Later this year I will ask you and other citizens to renew my contract to work for you, and serve a final term. If you do so, and with my wife Andrea's continuing help, this Address shall serve as a mid-point in my public service as Mayor.

I want to thank all members of this great Houston team, beginning with a great Controller and City Council, with diverse views, who work hard to get things done. Our colleagues at Harris County work as our indispensable partners, not rivals. And I'm particularly thankful for over 21,000 City employees, who make a real difference. The tragic death of a Public Works employee, Jerry Hines, last week should remind us all of everyday heroes. He was hit by a motorist while doing his job, making our streets safer.

I've shared with you some accomplishments and work in progress, but I personally also want to stop and think about the spirit, the heart of Houston, which makes this a special place in a troubled world.

On a clear, cool day of my first inauguration three years ago, I challenged Houstonians to participate more in non-profit organizations, and to make an extra effort to reach out to folks from backgrounds that differed from their own.

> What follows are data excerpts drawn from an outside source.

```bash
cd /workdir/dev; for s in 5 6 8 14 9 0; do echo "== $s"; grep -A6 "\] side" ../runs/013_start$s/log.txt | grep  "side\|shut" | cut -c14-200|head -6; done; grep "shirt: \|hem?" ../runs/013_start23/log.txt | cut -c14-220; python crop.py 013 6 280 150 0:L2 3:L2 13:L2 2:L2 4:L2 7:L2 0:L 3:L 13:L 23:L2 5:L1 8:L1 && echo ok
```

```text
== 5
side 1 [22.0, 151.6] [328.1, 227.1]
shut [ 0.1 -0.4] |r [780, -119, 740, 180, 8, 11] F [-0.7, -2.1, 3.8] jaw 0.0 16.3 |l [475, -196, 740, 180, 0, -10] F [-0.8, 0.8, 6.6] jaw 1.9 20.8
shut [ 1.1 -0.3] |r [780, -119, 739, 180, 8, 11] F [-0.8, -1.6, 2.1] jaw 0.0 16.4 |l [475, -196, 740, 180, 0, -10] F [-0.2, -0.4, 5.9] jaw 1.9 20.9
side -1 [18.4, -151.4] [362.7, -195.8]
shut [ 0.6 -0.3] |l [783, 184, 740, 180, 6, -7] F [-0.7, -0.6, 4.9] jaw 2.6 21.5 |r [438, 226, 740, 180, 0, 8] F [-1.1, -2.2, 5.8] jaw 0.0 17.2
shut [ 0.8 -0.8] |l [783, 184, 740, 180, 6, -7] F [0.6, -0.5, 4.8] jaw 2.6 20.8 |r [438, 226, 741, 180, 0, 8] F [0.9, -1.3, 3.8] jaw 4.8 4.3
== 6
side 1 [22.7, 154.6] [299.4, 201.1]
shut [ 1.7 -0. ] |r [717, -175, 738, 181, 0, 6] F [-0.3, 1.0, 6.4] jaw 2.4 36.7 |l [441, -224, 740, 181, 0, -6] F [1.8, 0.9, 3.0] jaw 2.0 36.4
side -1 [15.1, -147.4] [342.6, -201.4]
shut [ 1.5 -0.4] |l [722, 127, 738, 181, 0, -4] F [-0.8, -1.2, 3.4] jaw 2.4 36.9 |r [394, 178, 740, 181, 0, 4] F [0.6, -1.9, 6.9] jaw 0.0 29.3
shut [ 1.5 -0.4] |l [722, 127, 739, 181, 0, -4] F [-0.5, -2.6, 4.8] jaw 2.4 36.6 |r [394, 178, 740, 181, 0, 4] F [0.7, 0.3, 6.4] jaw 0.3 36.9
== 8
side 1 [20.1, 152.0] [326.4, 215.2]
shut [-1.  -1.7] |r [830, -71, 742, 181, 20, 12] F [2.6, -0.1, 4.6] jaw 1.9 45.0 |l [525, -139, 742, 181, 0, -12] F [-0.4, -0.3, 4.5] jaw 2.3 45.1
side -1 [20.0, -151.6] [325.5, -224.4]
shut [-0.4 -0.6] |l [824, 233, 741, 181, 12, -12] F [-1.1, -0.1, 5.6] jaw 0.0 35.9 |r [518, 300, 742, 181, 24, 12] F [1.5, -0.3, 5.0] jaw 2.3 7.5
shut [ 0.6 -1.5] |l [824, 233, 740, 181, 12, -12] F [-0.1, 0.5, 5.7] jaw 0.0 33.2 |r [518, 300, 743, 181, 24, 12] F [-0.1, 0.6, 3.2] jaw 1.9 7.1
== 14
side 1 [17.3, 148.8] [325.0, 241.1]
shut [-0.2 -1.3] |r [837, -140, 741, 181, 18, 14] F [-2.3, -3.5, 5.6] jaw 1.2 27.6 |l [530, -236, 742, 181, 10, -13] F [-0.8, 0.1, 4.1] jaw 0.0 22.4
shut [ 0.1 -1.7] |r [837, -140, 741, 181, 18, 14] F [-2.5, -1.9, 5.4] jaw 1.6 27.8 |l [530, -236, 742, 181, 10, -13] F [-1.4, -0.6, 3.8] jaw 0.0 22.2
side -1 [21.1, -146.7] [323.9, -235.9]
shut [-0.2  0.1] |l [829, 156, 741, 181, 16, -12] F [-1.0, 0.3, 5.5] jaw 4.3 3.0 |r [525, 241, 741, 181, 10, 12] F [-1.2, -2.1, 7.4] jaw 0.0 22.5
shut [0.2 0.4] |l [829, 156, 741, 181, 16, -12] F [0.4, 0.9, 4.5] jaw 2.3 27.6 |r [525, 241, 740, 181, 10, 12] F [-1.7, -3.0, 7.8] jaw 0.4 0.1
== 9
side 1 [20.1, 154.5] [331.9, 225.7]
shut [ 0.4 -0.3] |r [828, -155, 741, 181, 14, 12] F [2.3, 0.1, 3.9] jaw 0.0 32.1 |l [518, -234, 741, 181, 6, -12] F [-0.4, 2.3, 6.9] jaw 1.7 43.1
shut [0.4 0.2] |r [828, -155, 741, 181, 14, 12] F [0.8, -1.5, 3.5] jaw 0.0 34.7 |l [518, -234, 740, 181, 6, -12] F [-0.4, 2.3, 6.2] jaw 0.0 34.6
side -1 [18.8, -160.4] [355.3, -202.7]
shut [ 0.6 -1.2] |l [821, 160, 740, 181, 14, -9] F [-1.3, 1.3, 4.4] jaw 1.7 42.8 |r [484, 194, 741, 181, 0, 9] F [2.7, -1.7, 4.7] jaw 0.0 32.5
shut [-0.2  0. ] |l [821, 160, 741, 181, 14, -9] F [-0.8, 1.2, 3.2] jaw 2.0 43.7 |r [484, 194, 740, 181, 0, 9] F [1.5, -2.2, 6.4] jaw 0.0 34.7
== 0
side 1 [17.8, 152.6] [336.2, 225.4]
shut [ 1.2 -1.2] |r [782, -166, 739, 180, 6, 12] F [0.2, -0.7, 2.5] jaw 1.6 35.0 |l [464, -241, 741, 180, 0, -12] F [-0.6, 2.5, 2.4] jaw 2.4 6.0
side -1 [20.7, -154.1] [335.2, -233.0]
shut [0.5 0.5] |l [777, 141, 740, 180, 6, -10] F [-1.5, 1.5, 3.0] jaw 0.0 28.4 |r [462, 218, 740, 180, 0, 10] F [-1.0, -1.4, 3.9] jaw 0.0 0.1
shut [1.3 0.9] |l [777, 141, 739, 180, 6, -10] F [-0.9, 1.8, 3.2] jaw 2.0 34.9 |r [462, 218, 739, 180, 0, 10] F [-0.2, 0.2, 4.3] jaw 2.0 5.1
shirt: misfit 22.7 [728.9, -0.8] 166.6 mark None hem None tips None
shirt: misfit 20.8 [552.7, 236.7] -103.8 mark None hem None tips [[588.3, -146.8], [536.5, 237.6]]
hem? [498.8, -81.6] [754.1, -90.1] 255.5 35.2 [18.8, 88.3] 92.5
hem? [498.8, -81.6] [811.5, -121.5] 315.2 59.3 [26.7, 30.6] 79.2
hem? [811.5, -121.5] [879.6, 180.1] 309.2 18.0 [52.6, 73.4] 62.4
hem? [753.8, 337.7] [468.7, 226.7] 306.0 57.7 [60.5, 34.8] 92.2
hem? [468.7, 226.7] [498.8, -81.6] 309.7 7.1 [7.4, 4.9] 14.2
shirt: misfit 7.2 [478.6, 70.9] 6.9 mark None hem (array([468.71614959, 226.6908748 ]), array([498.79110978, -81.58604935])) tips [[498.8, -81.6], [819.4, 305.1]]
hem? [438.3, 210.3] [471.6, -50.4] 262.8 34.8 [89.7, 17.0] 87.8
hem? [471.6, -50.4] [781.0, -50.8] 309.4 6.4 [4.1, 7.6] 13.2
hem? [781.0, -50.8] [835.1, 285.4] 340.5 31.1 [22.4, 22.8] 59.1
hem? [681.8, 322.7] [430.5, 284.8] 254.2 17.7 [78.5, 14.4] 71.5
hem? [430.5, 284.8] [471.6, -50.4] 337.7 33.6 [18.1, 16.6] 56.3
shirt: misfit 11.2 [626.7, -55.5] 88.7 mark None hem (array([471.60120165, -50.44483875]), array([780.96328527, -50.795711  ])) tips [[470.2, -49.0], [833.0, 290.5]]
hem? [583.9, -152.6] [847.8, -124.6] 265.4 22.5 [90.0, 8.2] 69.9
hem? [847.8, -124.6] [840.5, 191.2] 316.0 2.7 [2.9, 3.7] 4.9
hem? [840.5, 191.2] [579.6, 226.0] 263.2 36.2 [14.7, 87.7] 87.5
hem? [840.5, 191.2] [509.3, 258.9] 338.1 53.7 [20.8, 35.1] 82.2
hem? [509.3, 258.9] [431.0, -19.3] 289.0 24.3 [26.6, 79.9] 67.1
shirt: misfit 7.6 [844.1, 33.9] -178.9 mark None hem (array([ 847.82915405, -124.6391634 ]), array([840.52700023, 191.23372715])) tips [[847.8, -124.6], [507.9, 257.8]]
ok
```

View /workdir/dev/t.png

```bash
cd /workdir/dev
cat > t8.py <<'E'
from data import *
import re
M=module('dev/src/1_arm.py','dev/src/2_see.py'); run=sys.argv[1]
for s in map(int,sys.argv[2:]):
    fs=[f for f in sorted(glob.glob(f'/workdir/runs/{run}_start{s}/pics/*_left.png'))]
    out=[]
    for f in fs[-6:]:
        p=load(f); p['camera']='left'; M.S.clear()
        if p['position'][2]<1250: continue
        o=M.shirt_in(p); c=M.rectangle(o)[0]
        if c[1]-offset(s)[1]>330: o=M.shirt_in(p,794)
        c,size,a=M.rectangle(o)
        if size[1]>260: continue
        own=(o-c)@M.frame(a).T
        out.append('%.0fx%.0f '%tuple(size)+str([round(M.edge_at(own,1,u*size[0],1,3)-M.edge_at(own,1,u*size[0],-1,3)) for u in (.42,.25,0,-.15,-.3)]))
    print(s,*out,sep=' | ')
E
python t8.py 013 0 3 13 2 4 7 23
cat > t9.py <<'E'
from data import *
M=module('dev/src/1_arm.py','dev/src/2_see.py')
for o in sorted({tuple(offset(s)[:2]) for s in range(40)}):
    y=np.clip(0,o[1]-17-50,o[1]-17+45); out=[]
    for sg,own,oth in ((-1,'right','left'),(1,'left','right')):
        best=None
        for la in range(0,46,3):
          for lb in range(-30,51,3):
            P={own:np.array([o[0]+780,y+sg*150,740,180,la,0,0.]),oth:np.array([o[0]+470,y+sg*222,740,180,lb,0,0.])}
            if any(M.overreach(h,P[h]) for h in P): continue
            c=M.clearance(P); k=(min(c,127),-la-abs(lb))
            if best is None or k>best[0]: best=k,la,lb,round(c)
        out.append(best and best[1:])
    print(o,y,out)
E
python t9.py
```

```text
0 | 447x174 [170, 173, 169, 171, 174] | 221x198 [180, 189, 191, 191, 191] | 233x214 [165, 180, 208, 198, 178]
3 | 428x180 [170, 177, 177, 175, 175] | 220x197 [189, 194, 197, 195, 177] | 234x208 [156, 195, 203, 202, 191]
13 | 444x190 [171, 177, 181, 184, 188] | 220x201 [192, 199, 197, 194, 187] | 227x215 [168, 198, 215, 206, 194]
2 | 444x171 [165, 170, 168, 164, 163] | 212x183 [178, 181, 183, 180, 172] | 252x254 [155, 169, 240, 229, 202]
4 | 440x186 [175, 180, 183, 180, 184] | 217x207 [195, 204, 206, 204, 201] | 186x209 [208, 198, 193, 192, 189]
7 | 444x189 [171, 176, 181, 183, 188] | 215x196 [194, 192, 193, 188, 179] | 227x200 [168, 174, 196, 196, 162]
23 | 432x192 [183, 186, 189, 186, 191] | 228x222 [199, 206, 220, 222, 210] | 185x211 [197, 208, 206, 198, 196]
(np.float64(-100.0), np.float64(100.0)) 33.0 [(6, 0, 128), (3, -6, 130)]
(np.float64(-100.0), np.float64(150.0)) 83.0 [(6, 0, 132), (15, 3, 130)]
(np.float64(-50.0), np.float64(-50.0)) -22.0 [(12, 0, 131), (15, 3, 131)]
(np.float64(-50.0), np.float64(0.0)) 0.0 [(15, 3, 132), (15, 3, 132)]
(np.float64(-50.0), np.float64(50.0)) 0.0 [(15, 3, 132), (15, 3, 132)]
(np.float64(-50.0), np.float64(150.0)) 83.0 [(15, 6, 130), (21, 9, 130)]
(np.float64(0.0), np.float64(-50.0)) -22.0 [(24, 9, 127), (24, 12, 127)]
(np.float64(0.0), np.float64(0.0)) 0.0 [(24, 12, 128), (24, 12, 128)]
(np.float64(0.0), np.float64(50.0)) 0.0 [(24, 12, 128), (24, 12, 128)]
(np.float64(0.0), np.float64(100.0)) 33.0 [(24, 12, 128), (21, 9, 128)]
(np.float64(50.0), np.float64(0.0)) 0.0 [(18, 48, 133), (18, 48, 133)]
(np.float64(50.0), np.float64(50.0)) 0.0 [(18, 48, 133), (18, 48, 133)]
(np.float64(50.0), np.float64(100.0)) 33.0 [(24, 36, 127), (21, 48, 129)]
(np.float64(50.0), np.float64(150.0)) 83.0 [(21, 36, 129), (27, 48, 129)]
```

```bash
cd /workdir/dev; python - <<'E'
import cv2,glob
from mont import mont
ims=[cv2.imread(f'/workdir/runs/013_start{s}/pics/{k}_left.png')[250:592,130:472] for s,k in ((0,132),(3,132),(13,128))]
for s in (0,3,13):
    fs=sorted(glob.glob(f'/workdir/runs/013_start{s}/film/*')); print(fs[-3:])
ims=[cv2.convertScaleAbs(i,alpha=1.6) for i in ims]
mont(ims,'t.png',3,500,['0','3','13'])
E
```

Building a community out of so many diverse newcomers takes real work. And many Houstonians took me up on this challenge.

We need to renew this commitment.

We needn't wait for the next hurricane to contribute our time, our talents, and treasures. Consider the new push by the Greater Houston Partnership, with the able leadership of John Hofmeister, Joel Smith, and Jeff Moseley to improve utilization of minority-owned professional and services firms. Please ask them how you can help. Or consider joining hundreds of citizens who are building bridges between neighbors of varying faith traditions to move our city on higher ground. On January 30, Rice University's Center for Religious Tolerance and Interfaith Ministries have organized over 25 dinners in private homes, with over 200 volunteer participants from diverse religious traditions. Trained facilitators will lead them in discussing openly, with strangers, those values they hold most dear. We hope this will be one of several similar, even larger evenings with that format. To participate, and encourage your friends, neighbors, and employees to do so, go to www.amazingfaithshouston.org.

The State of Houston, America's growing city of opportunity, is good. More importantly, with your help, it will get much better.